Israel is a bad example to use, because of the cultural influence of European Jews who moved to occupy Palestine and brought European values of the importance of academic research to Israeli society.
A far better comparison is India. 70 years ago, under colonial rule, Muslim and Indian societies were on par with regards to not just intellectual development of society, but also economically.
Yet scientific research today is considerably more advanced in India (and I'm referring to work done by Indian scientists, educated in India who have rarely left India) than in the Muslim world. For instance, I came across news reports yesterday of research done in India that may lead to an injection-less way of delivering insulin.

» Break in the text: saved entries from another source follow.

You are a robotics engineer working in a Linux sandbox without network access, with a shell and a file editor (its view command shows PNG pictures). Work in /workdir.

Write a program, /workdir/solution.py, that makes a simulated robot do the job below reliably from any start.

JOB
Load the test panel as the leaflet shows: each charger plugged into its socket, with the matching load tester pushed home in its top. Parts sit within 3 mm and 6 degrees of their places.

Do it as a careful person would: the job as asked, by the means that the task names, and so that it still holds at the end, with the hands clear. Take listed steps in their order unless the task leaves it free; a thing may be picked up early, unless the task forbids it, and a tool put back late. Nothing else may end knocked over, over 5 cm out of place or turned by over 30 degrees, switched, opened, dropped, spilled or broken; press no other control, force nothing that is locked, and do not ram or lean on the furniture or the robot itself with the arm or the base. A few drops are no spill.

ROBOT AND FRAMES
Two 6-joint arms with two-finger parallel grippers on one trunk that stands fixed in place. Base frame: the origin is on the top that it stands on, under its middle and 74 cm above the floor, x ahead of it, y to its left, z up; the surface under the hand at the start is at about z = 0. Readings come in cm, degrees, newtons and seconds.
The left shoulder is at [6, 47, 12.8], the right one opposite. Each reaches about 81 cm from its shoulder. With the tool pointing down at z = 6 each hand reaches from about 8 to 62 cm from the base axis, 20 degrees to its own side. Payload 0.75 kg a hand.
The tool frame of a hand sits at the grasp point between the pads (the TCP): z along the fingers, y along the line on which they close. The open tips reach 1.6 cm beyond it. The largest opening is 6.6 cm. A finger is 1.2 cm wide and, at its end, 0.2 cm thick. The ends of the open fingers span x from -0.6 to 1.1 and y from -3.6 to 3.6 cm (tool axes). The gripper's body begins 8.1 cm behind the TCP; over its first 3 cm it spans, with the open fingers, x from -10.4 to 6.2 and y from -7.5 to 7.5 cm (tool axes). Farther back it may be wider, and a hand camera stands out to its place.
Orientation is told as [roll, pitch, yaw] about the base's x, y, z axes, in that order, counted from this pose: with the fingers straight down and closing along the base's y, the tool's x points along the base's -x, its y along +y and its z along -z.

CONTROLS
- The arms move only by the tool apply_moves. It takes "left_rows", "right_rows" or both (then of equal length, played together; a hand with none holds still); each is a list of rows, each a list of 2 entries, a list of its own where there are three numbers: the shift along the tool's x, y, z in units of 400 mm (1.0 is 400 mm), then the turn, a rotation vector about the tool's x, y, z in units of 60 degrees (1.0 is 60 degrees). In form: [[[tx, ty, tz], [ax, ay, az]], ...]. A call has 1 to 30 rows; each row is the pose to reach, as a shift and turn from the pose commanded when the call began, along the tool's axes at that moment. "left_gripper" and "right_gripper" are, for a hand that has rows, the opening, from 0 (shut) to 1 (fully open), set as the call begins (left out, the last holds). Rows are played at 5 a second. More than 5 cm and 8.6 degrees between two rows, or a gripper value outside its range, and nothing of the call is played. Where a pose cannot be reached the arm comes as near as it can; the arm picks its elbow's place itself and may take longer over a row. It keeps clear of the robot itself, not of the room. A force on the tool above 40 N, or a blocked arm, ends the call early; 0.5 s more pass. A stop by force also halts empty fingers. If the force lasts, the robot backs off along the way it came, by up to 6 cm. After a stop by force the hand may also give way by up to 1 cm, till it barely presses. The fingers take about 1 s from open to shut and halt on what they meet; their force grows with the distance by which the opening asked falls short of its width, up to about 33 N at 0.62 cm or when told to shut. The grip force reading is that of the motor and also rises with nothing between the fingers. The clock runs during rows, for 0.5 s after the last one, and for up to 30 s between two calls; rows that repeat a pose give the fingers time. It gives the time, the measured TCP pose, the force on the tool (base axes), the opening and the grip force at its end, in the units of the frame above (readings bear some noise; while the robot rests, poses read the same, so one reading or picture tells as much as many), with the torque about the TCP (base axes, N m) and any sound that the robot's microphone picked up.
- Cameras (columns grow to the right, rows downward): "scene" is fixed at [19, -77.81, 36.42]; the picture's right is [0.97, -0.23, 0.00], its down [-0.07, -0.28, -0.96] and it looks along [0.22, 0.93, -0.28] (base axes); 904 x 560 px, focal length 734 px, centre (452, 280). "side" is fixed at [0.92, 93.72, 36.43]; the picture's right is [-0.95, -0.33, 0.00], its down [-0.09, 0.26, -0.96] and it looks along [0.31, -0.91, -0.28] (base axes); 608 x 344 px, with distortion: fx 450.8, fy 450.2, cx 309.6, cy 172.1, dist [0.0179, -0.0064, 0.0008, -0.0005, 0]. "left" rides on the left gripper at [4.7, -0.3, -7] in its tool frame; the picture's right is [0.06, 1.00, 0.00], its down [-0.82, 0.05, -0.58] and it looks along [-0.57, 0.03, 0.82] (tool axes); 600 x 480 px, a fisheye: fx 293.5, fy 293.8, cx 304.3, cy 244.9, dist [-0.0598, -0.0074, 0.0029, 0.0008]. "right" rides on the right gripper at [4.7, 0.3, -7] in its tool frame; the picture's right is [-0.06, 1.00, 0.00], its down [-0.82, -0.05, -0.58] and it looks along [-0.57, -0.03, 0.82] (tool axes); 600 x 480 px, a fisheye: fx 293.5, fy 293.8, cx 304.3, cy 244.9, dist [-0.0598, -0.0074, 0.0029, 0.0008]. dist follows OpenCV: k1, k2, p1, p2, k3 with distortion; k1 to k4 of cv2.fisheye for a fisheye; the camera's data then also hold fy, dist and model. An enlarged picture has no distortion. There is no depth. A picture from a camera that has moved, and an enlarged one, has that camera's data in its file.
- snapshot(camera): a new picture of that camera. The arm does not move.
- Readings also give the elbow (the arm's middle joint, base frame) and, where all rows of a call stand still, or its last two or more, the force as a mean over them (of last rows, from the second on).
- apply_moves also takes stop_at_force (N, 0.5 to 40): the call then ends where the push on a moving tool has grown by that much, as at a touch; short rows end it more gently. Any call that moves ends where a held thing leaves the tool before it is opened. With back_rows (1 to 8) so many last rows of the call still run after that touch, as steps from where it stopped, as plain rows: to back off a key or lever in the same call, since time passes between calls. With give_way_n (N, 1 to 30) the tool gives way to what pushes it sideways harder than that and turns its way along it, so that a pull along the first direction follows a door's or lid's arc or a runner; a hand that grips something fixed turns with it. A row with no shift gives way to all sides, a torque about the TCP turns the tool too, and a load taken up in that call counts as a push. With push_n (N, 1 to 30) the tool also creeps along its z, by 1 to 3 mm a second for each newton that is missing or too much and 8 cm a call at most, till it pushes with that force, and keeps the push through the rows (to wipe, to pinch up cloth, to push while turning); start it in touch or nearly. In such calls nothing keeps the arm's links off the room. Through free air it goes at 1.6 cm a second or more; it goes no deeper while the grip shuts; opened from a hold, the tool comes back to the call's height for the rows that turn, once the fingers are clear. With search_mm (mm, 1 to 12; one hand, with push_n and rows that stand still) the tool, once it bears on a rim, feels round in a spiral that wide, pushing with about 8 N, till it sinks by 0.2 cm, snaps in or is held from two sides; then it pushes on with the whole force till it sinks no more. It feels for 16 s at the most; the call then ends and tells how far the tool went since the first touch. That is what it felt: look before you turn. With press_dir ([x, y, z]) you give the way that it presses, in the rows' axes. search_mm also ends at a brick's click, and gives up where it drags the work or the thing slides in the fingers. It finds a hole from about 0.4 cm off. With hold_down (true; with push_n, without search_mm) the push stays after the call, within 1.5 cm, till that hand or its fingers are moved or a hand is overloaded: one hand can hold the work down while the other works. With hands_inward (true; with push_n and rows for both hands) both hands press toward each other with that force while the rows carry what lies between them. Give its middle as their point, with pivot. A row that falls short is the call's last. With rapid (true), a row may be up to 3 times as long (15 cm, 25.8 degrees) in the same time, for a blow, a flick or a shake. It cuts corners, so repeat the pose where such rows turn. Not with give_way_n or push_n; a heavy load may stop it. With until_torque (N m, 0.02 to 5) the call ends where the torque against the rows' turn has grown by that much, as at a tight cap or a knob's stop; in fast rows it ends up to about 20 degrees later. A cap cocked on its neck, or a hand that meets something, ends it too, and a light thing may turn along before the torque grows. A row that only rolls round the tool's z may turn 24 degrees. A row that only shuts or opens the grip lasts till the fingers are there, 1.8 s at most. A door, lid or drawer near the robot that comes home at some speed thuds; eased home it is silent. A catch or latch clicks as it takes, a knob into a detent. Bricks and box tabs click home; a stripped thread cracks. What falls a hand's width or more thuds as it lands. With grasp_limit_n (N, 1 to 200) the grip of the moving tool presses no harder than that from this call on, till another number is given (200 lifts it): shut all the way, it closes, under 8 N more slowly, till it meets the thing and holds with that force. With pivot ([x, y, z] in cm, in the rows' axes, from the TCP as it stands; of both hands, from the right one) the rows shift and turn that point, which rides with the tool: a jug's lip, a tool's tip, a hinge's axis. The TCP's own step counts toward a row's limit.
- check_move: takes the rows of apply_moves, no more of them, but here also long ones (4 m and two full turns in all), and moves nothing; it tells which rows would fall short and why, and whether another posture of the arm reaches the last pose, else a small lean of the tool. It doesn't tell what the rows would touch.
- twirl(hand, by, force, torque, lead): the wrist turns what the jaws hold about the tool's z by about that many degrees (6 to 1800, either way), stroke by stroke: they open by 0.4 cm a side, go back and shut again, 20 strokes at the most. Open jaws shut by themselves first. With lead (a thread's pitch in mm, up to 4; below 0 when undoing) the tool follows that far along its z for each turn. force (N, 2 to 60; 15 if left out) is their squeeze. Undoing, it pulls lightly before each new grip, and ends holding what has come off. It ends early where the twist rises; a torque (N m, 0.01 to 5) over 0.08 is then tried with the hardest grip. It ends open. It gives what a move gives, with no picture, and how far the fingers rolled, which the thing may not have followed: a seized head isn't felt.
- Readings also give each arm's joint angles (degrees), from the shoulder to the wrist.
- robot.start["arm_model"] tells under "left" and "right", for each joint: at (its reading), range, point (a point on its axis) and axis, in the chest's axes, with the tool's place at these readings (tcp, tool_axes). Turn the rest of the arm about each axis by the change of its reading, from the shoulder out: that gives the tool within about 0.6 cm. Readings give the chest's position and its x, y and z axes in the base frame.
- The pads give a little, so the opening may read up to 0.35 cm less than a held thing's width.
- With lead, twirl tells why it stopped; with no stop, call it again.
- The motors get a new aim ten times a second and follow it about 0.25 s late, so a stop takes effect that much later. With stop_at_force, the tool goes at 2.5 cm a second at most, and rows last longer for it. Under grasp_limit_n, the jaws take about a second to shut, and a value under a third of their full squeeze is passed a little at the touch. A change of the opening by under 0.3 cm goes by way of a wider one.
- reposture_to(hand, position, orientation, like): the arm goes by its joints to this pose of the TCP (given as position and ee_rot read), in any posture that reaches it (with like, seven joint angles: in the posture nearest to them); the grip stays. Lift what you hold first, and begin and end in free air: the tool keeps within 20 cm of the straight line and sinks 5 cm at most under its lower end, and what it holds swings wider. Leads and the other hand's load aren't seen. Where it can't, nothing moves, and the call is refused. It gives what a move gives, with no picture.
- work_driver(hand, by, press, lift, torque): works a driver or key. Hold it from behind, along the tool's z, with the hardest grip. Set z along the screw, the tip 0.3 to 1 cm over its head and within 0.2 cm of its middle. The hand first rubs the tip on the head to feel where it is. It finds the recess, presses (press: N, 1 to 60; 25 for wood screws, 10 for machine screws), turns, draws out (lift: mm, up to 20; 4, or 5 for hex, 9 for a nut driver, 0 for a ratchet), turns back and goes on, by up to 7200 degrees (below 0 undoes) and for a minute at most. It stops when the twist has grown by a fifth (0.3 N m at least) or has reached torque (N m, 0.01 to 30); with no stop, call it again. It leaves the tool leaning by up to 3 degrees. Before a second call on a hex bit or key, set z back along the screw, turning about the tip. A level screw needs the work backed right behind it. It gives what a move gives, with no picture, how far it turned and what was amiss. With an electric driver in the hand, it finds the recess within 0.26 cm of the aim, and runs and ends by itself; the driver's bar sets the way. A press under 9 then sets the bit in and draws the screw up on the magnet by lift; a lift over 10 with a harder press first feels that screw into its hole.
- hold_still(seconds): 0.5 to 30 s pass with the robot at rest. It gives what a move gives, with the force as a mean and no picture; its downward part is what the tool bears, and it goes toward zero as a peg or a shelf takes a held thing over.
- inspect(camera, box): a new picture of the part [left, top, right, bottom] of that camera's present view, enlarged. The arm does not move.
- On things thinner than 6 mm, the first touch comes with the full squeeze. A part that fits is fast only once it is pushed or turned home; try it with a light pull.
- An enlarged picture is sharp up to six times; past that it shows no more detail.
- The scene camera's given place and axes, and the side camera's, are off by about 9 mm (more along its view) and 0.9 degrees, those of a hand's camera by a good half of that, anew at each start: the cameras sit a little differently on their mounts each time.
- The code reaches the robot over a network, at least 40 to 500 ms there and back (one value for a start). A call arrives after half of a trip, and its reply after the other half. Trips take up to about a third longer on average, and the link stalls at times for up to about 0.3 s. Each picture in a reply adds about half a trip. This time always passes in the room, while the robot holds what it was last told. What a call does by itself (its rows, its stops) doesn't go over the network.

As many in this thread have suggested, it is the fact that there is less money in academic research than in other fields that the educated can go into that drives this. Muslim societies are concerned with individual accumulation of wealth, it seems, more so than Indian society is (where being highly educated is increasingly more and more valued, though eing wealthy is obviously also appreciated).
There is probably a whole wealth of sociological research than can be done on the reasons for this, but my leading theory is that in most Muslim societies, economic growth has been stagnant and thus people are more concerned with accumulating as much wealth as possible. This translates into social pressures and expectations to study and work in lucrative fields. In India, economic growth has meant that Indians are more willing to go into less lucrative fields, such as research, where you can build prestige through your knowledge.
One could be tempted to make the argument that India's been a democracy fostered research, but this is countered by the scientific advances made in the totalitarian USSR between 1945 and 1990 in particular (ie after the Soviets industrialised).
The scientific advances in the Muslim past occured during period of great economic power for Muslim societies. Wealth fosters research. Armughal has first hand experience of this.
For the Muslim world to catch up scientifically will take a period of hundreds of years, just as we declined over hundreds of years. We'll need generations of competent leadership (lacking, with just a handful of leaders being the exception) who can take advantage of globalisation to grow national economies, create wealth, and thus break the overriding drive for wealth and instead foster intellectualism.